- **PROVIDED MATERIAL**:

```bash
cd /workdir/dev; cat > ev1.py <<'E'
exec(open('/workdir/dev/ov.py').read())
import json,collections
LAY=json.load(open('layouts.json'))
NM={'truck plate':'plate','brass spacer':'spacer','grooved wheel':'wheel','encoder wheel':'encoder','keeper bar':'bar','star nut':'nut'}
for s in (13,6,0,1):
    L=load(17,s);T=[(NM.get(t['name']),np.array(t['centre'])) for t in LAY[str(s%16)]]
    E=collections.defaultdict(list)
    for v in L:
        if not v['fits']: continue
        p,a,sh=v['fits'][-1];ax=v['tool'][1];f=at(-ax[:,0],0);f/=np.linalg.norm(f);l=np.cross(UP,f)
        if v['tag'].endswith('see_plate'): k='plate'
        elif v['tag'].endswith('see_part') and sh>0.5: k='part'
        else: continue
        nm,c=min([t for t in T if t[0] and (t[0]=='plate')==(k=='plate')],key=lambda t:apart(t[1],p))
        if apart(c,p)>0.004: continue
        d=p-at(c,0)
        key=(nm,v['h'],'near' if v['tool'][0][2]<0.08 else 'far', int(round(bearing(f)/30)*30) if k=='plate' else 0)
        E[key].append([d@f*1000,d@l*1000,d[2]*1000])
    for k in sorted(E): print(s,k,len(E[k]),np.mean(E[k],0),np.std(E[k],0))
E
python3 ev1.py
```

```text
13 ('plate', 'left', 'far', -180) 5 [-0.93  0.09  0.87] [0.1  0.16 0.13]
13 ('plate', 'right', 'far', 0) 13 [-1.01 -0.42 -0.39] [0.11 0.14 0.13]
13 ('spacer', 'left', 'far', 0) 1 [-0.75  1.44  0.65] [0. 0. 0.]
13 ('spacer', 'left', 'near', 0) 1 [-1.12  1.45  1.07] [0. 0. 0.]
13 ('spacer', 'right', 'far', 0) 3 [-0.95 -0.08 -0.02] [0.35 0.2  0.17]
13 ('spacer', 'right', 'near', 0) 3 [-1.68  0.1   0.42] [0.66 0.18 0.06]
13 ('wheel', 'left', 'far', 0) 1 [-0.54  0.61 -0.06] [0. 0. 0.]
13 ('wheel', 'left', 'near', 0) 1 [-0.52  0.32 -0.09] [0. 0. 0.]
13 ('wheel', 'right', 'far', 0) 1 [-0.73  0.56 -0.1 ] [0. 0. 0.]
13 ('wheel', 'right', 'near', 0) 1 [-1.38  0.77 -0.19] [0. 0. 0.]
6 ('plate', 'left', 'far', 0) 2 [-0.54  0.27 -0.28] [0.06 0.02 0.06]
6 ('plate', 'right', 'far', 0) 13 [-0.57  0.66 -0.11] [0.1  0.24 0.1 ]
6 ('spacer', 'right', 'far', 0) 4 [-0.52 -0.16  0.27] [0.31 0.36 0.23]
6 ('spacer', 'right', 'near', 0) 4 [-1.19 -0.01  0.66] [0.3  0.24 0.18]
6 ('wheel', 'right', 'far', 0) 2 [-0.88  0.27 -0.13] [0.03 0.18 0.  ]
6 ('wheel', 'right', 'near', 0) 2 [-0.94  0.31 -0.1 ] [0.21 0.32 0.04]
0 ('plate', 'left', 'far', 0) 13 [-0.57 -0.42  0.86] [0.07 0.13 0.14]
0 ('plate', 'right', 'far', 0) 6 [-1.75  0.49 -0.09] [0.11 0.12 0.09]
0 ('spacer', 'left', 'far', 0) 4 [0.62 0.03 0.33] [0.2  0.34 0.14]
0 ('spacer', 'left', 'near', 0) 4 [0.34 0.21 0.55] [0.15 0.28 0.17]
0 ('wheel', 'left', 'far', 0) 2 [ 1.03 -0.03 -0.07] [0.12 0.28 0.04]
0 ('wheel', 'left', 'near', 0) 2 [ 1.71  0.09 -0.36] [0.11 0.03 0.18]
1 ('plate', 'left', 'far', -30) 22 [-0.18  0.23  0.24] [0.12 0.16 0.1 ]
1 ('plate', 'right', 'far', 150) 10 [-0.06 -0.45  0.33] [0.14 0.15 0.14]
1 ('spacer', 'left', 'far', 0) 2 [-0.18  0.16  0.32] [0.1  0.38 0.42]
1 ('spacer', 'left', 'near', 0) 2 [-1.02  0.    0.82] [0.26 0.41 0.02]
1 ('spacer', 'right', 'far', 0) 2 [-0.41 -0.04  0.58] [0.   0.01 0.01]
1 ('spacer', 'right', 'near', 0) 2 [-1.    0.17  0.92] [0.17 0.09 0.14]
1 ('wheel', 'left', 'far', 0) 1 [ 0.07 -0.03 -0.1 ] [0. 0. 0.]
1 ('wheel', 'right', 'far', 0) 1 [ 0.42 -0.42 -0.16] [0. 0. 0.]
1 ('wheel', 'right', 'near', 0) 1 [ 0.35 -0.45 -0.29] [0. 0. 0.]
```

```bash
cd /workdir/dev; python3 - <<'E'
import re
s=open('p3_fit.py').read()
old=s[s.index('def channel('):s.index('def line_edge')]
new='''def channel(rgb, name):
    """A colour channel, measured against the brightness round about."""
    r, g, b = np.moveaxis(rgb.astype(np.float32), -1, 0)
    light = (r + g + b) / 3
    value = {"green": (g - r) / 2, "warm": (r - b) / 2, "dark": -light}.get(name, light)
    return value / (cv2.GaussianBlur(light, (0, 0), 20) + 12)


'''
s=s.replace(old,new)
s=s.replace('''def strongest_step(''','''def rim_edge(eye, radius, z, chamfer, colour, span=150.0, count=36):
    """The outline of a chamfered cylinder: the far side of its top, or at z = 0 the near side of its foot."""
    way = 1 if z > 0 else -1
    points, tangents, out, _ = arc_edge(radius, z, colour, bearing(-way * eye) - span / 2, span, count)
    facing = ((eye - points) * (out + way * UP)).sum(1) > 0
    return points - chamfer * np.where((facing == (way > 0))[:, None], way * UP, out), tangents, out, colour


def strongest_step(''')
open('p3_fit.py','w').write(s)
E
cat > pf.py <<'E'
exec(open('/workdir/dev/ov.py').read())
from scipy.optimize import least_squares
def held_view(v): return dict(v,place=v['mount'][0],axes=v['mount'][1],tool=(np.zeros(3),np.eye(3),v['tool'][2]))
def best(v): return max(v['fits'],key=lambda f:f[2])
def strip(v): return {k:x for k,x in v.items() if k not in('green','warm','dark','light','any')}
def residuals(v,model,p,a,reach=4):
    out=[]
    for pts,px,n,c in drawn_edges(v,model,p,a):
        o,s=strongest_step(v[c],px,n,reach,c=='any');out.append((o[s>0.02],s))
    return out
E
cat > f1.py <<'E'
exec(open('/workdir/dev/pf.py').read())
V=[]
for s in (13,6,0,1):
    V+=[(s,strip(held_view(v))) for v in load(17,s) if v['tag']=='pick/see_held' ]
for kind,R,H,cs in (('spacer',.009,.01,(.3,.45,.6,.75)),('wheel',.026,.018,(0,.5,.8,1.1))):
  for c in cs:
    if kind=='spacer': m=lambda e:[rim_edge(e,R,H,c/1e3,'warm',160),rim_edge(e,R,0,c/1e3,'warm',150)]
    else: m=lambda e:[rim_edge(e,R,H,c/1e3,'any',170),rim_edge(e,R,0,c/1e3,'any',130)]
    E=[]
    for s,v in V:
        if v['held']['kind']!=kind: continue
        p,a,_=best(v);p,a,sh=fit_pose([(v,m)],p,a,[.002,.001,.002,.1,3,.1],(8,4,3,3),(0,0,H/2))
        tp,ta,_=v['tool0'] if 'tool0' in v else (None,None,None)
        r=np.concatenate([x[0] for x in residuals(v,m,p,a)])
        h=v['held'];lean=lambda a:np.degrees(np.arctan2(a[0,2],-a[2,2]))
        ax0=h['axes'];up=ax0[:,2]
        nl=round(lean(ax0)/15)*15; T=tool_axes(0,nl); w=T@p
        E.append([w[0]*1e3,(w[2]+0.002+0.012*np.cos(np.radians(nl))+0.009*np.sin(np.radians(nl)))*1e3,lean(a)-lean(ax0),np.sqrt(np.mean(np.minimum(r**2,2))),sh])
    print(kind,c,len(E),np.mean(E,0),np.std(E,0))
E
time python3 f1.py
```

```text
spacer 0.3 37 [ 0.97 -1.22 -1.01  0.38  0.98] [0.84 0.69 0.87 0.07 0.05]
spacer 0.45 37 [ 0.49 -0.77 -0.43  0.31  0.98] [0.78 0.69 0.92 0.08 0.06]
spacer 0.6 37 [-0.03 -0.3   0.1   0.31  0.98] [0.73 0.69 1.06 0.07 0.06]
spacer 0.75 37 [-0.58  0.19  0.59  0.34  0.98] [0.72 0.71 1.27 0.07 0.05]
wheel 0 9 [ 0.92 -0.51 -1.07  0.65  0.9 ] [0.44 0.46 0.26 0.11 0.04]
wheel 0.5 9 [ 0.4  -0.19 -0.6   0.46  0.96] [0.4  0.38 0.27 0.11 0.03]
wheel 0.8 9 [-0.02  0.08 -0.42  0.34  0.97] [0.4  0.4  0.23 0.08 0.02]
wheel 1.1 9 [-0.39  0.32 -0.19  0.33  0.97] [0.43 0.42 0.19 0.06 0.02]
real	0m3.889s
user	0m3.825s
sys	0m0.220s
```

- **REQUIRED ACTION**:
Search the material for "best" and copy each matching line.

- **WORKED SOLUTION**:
def best(v): return max(v['fits'],key=lambda f:f[2])
        p,a,_=best(v);p,a,sh=fit_pose([(v,m)],p,a,[.002,.001,.002,.1,3,.1],(8,4,3,3),(0,0,H/2))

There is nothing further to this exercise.